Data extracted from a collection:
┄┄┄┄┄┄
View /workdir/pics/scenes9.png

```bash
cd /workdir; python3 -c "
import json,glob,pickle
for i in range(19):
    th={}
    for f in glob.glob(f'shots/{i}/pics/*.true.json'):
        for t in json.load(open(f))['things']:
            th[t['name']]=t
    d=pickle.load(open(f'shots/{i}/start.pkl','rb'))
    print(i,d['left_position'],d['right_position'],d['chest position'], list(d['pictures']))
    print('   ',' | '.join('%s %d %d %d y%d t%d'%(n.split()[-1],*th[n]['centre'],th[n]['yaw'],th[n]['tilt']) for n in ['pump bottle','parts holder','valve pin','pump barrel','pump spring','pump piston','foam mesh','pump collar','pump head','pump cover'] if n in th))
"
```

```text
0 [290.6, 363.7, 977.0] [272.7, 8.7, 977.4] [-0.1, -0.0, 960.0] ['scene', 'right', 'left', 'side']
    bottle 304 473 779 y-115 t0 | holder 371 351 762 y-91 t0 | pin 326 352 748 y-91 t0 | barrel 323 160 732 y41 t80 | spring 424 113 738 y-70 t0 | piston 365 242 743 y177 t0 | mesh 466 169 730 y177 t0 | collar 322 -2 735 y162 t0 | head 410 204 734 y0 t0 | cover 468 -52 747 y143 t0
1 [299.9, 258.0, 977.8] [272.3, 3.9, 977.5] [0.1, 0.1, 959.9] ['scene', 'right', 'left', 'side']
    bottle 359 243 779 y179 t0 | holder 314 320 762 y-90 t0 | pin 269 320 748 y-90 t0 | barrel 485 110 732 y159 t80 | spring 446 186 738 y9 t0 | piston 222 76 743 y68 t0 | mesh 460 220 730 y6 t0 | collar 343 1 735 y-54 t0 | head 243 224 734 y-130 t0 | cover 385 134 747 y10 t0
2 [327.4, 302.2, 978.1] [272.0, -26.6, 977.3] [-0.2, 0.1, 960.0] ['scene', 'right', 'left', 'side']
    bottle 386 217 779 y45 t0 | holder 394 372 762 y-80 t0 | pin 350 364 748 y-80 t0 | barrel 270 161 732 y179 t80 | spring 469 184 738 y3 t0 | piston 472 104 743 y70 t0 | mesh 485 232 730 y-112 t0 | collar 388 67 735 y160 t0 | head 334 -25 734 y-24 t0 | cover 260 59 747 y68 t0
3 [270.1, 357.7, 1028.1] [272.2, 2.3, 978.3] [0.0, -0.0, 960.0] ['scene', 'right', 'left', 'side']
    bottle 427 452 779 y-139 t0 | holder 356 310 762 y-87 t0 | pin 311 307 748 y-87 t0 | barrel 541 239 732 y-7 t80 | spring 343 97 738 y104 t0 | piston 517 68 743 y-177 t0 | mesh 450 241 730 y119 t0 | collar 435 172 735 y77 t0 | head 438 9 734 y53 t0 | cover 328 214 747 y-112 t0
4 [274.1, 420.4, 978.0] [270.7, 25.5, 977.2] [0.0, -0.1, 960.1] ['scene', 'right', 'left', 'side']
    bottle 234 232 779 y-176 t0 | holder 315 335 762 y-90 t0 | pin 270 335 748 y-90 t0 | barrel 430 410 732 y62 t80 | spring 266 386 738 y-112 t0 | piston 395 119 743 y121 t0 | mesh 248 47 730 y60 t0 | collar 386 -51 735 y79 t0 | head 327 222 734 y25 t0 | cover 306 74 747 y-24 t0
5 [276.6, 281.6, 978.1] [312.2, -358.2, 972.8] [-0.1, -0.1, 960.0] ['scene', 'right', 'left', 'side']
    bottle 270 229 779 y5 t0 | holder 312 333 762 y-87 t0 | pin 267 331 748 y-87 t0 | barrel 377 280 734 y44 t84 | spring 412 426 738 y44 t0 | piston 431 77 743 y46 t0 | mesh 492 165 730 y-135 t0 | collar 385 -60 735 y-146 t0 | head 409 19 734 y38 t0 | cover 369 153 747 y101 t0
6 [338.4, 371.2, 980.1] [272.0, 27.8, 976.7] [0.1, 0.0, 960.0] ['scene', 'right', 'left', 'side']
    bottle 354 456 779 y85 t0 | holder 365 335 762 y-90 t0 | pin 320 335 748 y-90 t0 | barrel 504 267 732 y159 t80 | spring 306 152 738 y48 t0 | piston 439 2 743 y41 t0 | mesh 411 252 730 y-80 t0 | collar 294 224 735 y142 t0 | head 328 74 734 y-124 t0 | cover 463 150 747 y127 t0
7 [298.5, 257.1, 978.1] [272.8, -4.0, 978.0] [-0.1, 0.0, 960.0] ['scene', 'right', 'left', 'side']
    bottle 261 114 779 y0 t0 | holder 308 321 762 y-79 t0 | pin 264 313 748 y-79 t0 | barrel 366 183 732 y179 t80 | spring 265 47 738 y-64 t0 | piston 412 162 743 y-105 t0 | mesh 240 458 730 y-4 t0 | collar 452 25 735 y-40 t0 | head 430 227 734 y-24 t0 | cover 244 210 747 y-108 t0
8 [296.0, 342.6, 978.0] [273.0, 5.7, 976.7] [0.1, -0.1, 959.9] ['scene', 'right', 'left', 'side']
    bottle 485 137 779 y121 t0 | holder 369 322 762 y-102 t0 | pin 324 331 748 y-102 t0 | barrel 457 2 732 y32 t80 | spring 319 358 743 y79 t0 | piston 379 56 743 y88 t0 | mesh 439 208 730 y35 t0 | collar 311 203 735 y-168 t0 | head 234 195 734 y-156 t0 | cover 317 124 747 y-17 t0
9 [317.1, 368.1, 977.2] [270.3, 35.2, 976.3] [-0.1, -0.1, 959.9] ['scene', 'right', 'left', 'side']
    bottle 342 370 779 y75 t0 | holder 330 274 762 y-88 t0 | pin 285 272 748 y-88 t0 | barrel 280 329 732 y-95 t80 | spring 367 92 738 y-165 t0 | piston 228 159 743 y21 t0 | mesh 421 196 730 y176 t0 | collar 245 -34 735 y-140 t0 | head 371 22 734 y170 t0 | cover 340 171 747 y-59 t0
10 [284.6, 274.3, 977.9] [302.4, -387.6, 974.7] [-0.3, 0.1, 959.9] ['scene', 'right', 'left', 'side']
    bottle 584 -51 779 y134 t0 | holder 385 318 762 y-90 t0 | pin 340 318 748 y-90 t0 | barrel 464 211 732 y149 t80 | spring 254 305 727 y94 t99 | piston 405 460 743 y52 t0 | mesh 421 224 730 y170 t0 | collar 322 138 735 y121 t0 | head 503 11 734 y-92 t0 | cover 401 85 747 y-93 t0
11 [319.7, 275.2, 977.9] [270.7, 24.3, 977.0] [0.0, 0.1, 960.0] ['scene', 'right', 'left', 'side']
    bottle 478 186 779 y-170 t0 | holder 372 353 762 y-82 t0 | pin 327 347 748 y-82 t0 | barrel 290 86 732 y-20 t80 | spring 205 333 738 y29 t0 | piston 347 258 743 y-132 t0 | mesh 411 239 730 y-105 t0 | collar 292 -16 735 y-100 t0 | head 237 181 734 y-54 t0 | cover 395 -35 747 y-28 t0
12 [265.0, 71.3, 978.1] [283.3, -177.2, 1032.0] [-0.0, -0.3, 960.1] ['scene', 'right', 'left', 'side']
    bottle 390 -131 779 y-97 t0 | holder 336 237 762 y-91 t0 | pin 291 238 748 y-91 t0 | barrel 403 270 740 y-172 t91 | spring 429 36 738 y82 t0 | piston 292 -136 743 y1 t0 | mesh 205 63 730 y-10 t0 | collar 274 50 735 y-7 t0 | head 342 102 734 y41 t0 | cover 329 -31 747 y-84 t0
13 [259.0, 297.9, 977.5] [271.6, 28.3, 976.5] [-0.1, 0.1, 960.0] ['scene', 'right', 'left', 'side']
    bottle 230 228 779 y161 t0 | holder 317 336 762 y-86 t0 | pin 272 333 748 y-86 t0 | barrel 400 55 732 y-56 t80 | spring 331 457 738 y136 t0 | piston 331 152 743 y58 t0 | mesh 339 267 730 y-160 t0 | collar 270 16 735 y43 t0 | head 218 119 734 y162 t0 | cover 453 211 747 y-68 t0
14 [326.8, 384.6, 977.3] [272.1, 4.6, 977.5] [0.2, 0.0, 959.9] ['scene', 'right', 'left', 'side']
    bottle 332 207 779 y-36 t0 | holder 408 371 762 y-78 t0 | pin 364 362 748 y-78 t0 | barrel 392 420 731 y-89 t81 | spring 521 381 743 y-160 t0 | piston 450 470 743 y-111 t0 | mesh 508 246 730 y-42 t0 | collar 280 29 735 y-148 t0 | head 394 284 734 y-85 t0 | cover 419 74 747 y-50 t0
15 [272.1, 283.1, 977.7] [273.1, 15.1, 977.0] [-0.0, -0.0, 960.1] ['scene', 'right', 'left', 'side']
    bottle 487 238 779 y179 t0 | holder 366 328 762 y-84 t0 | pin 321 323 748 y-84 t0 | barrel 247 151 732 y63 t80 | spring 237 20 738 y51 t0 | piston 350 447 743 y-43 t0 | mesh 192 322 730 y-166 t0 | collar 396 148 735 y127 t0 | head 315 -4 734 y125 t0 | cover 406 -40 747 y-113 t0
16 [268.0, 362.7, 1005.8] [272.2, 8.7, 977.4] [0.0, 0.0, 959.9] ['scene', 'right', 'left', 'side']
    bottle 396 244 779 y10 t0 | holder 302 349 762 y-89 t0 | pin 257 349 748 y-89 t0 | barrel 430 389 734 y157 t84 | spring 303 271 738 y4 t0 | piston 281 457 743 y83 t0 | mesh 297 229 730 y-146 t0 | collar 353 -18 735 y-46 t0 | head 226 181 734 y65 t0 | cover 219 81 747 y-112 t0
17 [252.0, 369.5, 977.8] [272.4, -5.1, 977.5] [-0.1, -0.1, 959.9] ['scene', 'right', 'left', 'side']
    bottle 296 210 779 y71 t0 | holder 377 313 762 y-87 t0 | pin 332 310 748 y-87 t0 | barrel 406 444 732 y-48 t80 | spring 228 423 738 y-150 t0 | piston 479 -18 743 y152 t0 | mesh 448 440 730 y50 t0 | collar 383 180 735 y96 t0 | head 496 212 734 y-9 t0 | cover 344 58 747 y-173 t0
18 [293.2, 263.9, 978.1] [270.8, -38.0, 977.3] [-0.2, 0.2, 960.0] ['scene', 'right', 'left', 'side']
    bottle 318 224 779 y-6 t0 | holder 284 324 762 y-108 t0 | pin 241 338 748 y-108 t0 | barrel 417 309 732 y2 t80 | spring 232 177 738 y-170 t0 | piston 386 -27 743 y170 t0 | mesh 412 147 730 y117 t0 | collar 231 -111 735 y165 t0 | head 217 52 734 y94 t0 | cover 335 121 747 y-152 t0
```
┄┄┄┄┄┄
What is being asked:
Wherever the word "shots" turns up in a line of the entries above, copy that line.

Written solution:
    for f in glob.glob(f'shots/{i}/pics/*.true.json'):
    d=pickle.load(open(f'shots/{i}/start.pkl','rb'))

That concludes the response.